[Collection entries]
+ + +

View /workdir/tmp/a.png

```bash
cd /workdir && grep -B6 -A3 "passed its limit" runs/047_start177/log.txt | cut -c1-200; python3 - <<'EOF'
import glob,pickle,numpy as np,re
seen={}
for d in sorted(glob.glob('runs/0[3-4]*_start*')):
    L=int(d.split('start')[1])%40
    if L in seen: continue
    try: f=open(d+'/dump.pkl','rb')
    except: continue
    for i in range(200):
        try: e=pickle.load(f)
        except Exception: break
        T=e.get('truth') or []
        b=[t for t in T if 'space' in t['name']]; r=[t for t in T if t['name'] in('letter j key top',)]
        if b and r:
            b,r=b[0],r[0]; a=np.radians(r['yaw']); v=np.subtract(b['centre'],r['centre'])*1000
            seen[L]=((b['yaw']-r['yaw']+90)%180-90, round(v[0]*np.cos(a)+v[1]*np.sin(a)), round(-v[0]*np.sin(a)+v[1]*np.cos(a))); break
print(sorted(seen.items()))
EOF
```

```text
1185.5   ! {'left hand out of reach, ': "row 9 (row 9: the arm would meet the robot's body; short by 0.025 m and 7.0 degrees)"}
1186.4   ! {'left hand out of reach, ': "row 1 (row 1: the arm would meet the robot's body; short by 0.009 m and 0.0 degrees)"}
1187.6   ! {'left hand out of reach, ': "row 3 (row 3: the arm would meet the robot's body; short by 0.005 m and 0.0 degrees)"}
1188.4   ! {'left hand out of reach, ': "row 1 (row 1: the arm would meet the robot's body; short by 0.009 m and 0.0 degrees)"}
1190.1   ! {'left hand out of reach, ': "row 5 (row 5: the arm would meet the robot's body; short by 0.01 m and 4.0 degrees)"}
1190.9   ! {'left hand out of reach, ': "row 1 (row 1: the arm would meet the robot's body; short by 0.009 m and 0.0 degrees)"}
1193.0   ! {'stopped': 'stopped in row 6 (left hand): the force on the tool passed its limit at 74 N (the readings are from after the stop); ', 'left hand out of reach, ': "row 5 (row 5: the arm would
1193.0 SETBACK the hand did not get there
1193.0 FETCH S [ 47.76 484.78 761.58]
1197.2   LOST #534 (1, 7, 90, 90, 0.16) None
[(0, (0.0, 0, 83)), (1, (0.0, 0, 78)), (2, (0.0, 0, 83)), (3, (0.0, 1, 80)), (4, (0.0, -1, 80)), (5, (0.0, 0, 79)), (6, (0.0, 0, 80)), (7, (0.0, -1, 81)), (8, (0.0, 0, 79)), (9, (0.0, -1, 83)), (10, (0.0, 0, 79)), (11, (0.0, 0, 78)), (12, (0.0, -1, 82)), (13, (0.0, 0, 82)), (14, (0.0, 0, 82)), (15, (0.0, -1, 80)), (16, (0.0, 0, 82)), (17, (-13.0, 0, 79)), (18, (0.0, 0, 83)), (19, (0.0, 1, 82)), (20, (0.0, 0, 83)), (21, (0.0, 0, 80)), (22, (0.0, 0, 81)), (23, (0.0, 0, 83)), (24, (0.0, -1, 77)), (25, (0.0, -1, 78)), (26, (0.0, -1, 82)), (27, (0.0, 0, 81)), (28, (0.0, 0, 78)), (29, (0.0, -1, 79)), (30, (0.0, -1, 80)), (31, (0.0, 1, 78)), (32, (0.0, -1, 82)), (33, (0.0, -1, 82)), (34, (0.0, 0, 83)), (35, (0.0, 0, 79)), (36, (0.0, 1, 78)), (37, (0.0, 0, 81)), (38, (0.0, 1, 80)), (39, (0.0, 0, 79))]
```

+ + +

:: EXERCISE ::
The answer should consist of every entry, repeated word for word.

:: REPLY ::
View /workdir/tmp/a.png

```bash
cd /workdir && grep -B6 -A3 "passed its limit" runs/047_start177/log.txt | cut -c1-200; python3 - <<'EOF'
import glob,pickle,numpy as np,re
seen={}
for d in sorted(glob.glob('runs/0[3-4]*_start*')):
    L=int(d.split('start')[1])%40
    if L in seen: continue
    try: f=open(d+'/dump.pkl','rb')
    except: continue
    for i in range(200):
        try: e=pickle.load(f)
        except Exception: break
        T=e.get('truth') or []
        b=[t for t in T if 'space' in t['name']]; r=[t for t in T if t['name'] in('letter j key top',)]
        if b and r:
            b,r=b[0],r[0]; a=np.radians(r['yaw']); v=np.subtract(b['centre'],r['centre'])*1000
            seen[L]=((b['yaw']-r['yaw']+90)%180-90, round(v[0]*np.cos(a)+v[1]*np.sin(a)), round(-v[0]*np.sin(a)+v[1]*np.cos(a))); break
print(sorted(seen.items()))
EOF
```

```text
1185.5   ! {'left hand out of reach, ': "row 9 (row 9: the arm would meet the robot's body; short by 0.025 m and 7.0 degrees)"}
1186.4   ! {'left hand out of reach, ': "row 1 (row 1: the arm would meet the robot's body; short by 0.009 m and 0.0 degrees)"}
1187.6   ! {'left hand out of reach, ': "row 3 (row 3: the arm would meet the robot's body; short by 0.005 m and 0.0 degrees)"}
1188.4   ! {'left hand out of reach, ': "row 1 (row 1: the arm would meet the robot's body; short by 0.009 m and 0.0 degrees)"}
1190.1   ! {'left hand out of reach, ': "row 5 (row 5: the arm would meet the robot's body; short by 0.01 m and 4.0 degrees)"}
1190.9   ! {'left hand out of reach, ': "row 1 (row 1: the arm would meet the robot's body; short by 0.009 m and 0.0 degrees)"}
1193.0   ! {'stopped': 'stopped in row 6 (left hand): the force on the tool passed its limit at 74 N (the readings are from after the stop); ', 'left hand out of reach, ': "row 5 (row 5: the arm would
1193.0 SETBACK the hand did not get there
1193.0 FETCH S [ 47.76 484.78 761.58]
1197.2   LOST #534 (1, 7, 90, 90, 0.16) None
[(0, (0.0, 0, 83)), (1, (0.0, 0, 78)), (2, (0.0, 0, 83)), (3, (0.0, 1, 80)), (4, (0.0, -1, 80)), (5, (0.0, 0, 79)), (6, (0.0, 0, 80)), (7, (0.0, -1, 81)), (8, (0.0, 0, 79)), (9, (0.0, -1, 83)), (10, (0.0, 0, 79)), (11, (0.0, 0, 78)), (12, (0.0, -1, 82)), (13, (0.0, 0, 82)), (14, (0.0, 0, 82)), (15, (0.0, -1, 80)), (16, (0.0, 0, 82)), (17, (-13.0, 0, 79)), (18, (0.0, 0, 83)), (19, (0.0, 1, 82)), (20, (0.0, 0, 83)), (21, (0.0, 0, 80)), (22, (0.0, 0, 81)), (23, (0.0, 0, 83)), (24, (0.0, -1, 77)), (25, (0.0, -1, 78)), (26, (0.0, -1, 82)), (27, (0.0, 0, 81)), (28, (0.0, 0, 78)), (29, (0.0, -1, 79)), (30, (0.0, -1, 80)), (31, (0.0, 1, 78)), (32, (0.0, -1, 82)), (33, (0.0, -1, 82)), (34, (0.0, 0, 83)), (35, (0.0, 0, 79)), (36, (0.0, 1, 78)), (37, (0.0, 0, 81)), (38, (0.0, 1, 80)), (39, (0.0, 0, 79))]
```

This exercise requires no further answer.